La responsabilité pénale du chef d’entreprise face au COVID-19

10 avril 2020

En tant que garant de la sécurité de ses salariés, le chef d’entreprise ne doit pas adopter une attitude passive face aux risques auxquels ils peuvent être exposés.

Face à la pandémie du COVID-19, la question du risque pénal dans l’entreprise – et par voie de conséquence celle de la responsabilité pénale du dirigeant – paraît être plus que jamais d’actualité.

Le dirigeant ne peut se retrancher derrière le fait qu’aucun de ses salariés n’aurait fait usage de son droit d’alerte ou de son droit de retrait pour se désintéresser de son obligation de sécurité.

Car une contamination d’un ou plusieurs salariés au COVID-19 peut éventuellement constituer un accident de travail – au sens de l’article L.411-1 du Code de la sécurité sociale – mais elle peut surtout constituer une infraction pénale.

Chaque dirigeant doit donc avoir pleinement conscience du fait que la pandémie du COVID-19 a non seulement des répercussions économiques sur son activité mais également un impact juridique non négligeable sur sa responsabilité.

L’OBLIGATION DE SÉCURITÉ DU CHEF D’ENTREPRISE

L’obligation de sécurité de l’employeur découle des dispositions des articles L.4121-1, L.4121-2 et R.4422-1 du Code du travail. 

Cette obligation impose à l’employeur de prendre les mesures nécessaires pour assurer la sécurité et protéger la santé physique et morale de ses salariés.

Pendant plus d’une quinzaine d’années, cette obligation de sécurité était analysée comme une obligation de résultat. 

En effet, dans un arrêt rendu le 28 février 2002 et relatif à la faute inexcusable de l’employeur en matière d’amiante, la Cour de cassation retient qu’en vertu du contrat de travail le liant à son salarié, l’employeur est tenu envers ce dernier d’une obligation de sécurité de résultat.

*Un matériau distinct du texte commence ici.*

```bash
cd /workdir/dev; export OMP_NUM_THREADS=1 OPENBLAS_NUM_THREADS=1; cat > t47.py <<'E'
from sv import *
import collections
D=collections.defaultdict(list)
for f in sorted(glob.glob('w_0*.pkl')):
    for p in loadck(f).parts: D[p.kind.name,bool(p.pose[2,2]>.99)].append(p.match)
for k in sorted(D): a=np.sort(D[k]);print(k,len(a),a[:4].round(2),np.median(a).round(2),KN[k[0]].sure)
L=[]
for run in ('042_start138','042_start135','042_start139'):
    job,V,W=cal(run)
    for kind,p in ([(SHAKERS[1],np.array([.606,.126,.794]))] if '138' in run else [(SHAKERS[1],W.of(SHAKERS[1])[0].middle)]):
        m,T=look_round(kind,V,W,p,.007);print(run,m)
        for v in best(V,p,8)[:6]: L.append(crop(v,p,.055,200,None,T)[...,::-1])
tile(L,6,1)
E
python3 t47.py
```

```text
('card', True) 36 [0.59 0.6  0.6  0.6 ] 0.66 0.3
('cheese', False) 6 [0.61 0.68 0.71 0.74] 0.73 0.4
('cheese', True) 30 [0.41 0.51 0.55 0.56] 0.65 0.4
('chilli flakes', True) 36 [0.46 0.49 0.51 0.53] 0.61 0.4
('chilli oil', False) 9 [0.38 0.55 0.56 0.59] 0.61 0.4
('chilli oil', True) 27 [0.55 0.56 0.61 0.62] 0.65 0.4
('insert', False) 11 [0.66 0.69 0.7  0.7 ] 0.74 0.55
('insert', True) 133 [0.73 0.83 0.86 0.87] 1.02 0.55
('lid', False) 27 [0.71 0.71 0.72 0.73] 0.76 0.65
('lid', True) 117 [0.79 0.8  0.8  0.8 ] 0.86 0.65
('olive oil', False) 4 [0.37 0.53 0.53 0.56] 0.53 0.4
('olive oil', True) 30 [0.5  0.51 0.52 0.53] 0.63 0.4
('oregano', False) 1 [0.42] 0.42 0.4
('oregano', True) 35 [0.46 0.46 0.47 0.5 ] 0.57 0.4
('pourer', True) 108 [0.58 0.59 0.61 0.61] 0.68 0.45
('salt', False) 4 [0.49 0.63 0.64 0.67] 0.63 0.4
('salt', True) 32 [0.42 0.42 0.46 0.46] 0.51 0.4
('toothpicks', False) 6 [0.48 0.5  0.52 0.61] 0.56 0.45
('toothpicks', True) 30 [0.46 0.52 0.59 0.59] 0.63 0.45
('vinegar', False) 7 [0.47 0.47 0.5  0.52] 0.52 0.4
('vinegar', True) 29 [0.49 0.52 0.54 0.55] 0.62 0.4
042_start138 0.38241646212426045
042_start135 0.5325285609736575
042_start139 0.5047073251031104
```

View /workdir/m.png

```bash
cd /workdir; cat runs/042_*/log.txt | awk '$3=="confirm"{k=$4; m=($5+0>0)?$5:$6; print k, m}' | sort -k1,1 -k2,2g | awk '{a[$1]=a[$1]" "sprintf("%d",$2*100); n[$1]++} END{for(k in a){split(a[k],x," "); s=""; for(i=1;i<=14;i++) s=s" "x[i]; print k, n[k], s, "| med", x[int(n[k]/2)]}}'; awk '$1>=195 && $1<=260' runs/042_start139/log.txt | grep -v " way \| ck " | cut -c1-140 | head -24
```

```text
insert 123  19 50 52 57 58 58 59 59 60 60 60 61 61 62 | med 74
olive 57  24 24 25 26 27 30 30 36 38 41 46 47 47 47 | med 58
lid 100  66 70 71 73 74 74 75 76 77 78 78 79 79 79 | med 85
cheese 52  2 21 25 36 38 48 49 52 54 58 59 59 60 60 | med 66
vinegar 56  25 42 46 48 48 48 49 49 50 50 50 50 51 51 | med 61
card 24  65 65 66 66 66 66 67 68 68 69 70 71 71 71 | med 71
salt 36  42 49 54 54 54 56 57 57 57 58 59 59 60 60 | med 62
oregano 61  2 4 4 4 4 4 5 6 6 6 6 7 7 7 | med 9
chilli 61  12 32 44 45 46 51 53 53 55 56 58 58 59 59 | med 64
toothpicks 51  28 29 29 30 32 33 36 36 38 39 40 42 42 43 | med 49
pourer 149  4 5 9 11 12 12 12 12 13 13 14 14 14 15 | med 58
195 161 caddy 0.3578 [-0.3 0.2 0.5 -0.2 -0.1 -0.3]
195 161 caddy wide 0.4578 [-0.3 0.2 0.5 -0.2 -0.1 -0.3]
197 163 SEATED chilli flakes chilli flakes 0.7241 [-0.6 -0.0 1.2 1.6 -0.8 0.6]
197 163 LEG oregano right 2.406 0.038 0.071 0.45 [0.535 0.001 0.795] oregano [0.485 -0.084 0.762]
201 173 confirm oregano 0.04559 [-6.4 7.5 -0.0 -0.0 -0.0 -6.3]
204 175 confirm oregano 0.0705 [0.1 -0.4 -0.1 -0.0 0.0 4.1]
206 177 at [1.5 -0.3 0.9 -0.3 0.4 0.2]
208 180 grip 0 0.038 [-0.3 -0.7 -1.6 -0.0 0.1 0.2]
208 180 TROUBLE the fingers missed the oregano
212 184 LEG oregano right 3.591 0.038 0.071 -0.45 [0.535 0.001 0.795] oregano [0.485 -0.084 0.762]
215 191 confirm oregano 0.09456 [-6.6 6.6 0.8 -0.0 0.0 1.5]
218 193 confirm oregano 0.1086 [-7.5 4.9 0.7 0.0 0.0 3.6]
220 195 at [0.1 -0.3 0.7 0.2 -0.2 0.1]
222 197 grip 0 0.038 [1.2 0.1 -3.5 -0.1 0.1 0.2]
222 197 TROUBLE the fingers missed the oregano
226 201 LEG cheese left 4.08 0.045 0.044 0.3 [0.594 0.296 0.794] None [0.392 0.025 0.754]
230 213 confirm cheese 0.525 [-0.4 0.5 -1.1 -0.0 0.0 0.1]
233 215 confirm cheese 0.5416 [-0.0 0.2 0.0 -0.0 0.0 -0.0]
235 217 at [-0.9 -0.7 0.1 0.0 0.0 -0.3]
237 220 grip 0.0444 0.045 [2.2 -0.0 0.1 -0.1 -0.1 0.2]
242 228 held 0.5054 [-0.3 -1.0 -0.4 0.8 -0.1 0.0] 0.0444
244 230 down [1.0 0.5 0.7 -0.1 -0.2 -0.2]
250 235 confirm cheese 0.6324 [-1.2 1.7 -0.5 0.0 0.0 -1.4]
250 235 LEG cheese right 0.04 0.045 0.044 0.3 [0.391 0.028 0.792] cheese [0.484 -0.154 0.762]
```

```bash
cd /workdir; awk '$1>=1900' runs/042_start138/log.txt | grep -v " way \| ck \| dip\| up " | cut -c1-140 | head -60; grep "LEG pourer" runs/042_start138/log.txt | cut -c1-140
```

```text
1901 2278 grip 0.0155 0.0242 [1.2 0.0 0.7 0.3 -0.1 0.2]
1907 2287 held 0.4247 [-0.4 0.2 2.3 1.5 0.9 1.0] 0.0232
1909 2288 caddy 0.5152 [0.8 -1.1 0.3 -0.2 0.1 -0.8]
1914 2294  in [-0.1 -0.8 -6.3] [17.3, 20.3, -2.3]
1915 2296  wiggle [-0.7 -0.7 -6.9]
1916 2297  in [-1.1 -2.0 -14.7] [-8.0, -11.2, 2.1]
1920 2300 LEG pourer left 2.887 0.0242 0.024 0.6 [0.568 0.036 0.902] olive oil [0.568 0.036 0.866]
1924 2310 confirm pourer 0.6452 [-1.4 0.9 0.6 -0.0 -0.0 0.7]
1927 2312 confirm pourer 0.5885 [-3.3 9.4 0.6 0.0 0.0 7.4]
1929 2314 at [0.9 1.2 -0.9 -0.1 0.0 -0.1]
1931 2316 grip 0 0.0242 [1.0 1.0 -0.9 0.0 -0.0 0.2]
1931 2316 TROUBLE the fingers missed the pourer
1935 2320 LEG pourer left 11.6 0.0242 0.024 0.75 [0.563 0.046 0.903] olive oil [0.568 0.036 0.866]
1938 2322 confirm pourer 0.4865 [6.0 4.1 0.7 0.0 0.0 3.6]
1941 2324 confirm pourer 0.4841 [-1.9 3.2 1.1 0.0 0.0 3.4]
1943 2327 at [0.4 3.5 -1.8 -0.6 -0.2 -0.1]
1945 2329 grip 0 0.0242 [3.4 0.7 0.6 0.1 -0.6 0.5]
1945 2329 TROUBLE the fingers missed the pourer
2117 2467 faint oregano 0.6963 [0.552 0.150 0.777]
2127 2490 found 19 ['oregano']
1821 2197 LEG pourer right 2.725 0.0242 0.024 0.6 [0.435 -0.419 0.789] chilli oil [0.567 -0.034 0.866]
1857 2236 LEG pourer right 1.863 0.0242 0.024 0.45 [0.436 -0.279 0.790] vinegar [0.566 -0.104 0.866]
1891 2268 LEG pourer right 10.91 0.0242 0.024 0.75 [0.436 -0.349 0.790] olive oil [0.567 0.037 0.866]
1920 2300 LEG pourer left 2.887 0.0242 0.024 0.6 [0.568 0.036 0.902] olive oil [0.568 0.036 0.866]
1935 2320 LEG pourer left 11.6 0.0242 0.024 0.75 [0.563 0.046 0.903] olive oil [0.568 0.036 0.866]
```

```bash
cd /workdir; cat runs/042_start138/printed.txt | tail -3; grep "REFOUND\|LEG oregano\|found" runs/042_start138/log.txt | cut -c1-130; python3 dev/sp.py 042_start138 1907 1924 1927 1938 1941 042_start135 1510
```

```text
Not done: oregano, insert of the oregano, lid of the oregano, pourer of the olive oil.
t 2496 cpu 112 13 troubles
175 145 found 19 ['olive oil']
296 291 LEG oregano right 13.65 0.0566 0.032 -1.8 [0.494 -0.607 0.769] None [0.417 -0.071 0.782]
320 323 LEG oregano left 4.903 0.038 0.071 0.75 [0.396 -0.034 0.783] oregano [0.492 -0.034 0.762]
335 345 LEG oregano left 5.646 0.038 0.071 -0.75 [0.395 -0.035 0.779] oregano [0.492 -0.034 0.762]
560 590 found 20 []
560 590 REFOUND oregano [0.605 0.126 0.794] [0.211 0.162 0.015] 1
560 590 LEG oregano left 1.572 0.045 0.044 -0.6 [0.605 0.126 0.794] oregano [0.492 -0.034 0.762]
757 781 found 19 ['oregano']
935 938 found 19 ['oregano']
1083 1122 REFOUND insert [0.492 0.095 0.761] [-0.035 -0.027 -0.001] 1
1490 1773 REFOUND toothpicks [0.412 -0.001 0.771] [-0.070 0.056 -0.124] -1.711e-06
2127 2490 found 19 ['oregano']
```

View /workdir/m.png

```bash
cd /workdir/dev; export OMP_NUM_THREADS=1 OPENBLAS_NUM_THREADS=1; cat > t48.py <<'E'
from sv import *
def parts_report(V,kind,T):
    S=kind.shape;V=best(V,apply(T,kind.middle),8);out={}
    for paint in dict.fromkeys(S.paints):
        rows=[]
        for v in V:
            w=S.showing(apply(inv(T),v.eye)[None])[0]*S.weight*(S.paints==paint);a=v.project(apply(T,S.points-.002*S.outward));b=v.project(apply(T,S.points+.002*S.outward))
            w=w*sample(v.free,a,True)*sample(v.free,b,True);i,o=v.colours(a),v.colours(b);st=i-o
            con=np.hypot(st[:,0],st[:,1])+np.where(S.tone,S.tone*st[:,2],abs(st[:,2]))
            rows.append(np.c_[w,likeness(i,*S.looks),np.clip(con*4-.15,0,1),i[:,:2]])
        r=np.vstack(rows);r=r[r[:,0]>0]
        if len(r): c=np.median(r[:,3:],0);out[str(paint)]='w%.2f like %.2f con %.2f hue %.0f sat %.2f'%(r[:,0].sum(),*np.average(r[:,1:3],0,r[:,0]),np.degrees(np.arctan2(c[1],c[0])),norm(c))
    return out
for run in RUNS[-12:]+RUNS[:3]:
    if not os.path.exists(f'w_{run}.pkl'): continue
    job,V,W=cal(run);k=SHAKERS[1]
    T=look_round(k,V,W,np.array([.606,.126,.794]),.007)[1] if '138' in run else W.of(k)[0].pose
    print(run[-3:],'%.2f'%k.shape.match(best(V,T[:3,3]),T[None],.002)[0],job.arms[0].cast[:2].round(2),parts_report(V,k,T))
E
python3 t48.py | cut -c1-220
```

L’employeur engageait donc sa responsabilité dès lors que le résultat se produisait, c’est-à-dire à chaque fois qu’il y avait eu atteinte à la santé ou à la sécurité du salarié.

Mais désormais tel n’est plus le cas puisque depuis plus de quatre ans la Cour de cassation considère que l’obligation de sécurité de l’employeur doit être analysée comme une obligation de moyens renforcée.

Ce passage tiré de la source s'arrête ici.